1. Two trains of lenths 120 m and 90 m are running with speed of 80 km/hr and 55 km/hr respectively towards each other on parallel lines. If they are 90 m apart, after how many seconds they will cross each other?
a) 5.6 sec
b) 7.2 sec
c) 8 sec
d) 9 sec.
Explanation:
$$\eqalign{ & {\text{Relative speed}} \cr & {\text{ = (80 + 55)km/hr}} \cr & {\text{ = 135 km/hr}} \cr & {\text{ = }}\left( {135 \times \frac{5}{{18}}} \right)m/\sec \cr & = \left( {\frac{{75}}{2}} \right)m/\sec \cr & {\text{Distance covered}} = (120 + 90 + 90)m \cr & {\text{ = 300m}} \cr & {\text{Required time}} \cr & {\text{ = }}\left( {300 \times \frac{2}{{75}}} \right)\sec \cr & = 8\sec \cr} $$
2. Two trains are coming from opposite directions with speed of 75 km/hr and 100 km/hr on to parallel tracks. At some moment the distance between them is 100km. After T hours, distance between them is again 100 km. T is equal to?
a) 1 hr
b) $$1\frac{1}{7}$$ hr
c) $$1\frac{1}{2}$$ hr
d) 2 hr
Explanation:
$$\eqalign{ & {\text{Relative speed}} = (75 + 100)km/hr \cr & {\text{ = 175 km/hr}} \cr & {\text{Time taken to cover 175 km}} \cr & {\text{at relative speed = 1 hr}} \cr & {\text{T = Time taken to cover 200 km}} \cr & {\text{ = }}\left( {\frac{1}{{175}} \times 200} \right)\, \text{hr} \cr & = \frac{8}{7}\, \text{hr} \cr & = 1\frac{1}{7}\, \text{hr} \cr} $$
3. A train, 240 m long, crosses a man walking alone the line in opposite direction at the rate of 3 kmph in 10 seconds.
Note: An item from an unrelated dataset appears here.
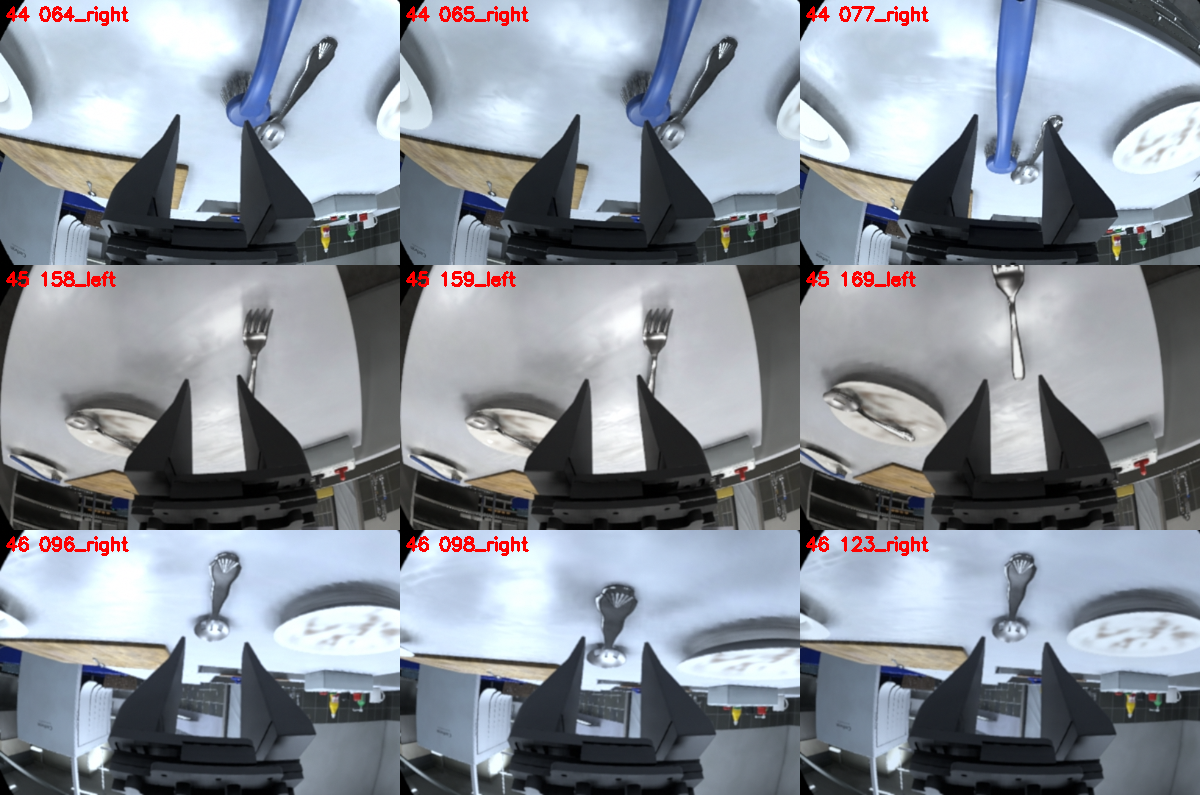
The speed of the train is?
a) 63 kmph
b) 75 kmph
c) 83.4 kmph
d) 86.4 kmph
Explanation:
$$\eqalign{ & {\text{Speed of the train relative to man}} \cr & {\text{ = }}\left( {\frac{{240}}{{10}}} \right){\text{m/sec}} \cr & {\text{ = 24 m/sec}} \cr & {\text{ = }}\left( {24 \times \frac{{18}}{5}} \right){\text{ km/sec}} \cr & {\text{ = }}\frac{{432}}{5}{\text{km/hr}} \cr & {\text{Let the speed of the train be x kmph}}{\text{.}} \cr & {\text{Then relative speed = }}\left( {x + 3} \right){\text{kmph}} \cr & x{\text{ + 3 = }}\frac{{432}}{5} \cr & x = \frac{{432}}{5} - 3 \cr & x = \frac{{417}}{5} \cr & \,\,\,\,\,\,\,\,\,\,\,\,\,\, = 83.4\,{\text{kmph}} \cr} $$
4. Two trains of equal length are running on parallel lines in the same directions at 46 km/hr and 36 km/hr. The faster train passes the slower train in 36 seconds. The length of each train is?
a) 50 m
b) 72 m
c) 80 m
d) 82 m
Explanation:
$$\eqalign{ & {\text{Let the length of each train be }}x{\text{ metres}} \cr & {\text{Then distance covered}} \cr & {\text{ = 2x metres}} \cr & {\text{Relative speed}} \cr & {\text{ = (46}} - {\text{36)km/hr}} \cr & {\text{ = }}\left( {10 \times \frac{5}{{18}}} \right)m/\sec \cr & = \left( {\frac{{25}}{9}} \right)m/\sec \cr & \frac{{2x}}{{36}} = \frac{{25}}{9} \Leftrightarrow 2x = 100 \Leftrightarrow x = 50 \cr} $$
5. Two trains of equal lengths takes 10 seconds and 15 seconds respectively to cross a telegraph post. If the length of each train be 120 miters, in what time ( in seconds) will they cross each other traveling in opposite direction?
a) 10
b) 12
c) 15
d) 20
Explanation:
$$\eqalign{ & {\text{Speed of the train}} \cr & {\text{ = }}\left( {\frac{{120}}{{10}}} \right){\text{ m/sec}} \cr & {\text{ = 12 m/sec}} \cr & {\text{Speed of the second train}} \cr & {\text{ = }}\left( {\frac{{120}}{{15}}} \right){\text{ m/sec}} \cr & {\text{ = 8 m/sec}} \cr & {\text{Relative speed}} \cr & {\text{ = (12 + 8)m/sec}} \cr & {\text{ = 20 m/sec}} \cr & {\text{Required time}} \cr & {\text{ = }}\frac{{\left( {120 + 120} \right)}}{{20}}\,\sec \cr & = 12\,\sec \cr} $$
6. A train speeds past a pole in 20 seconds and speeds past a platform 100 meters in length in 30 seconds. What is the length of the train?
a) 100 meters
b) 150 meters
c) 180 meters
d) 200 meters
Explanation: Let the length of the train be x meters and its speed be y m/sec.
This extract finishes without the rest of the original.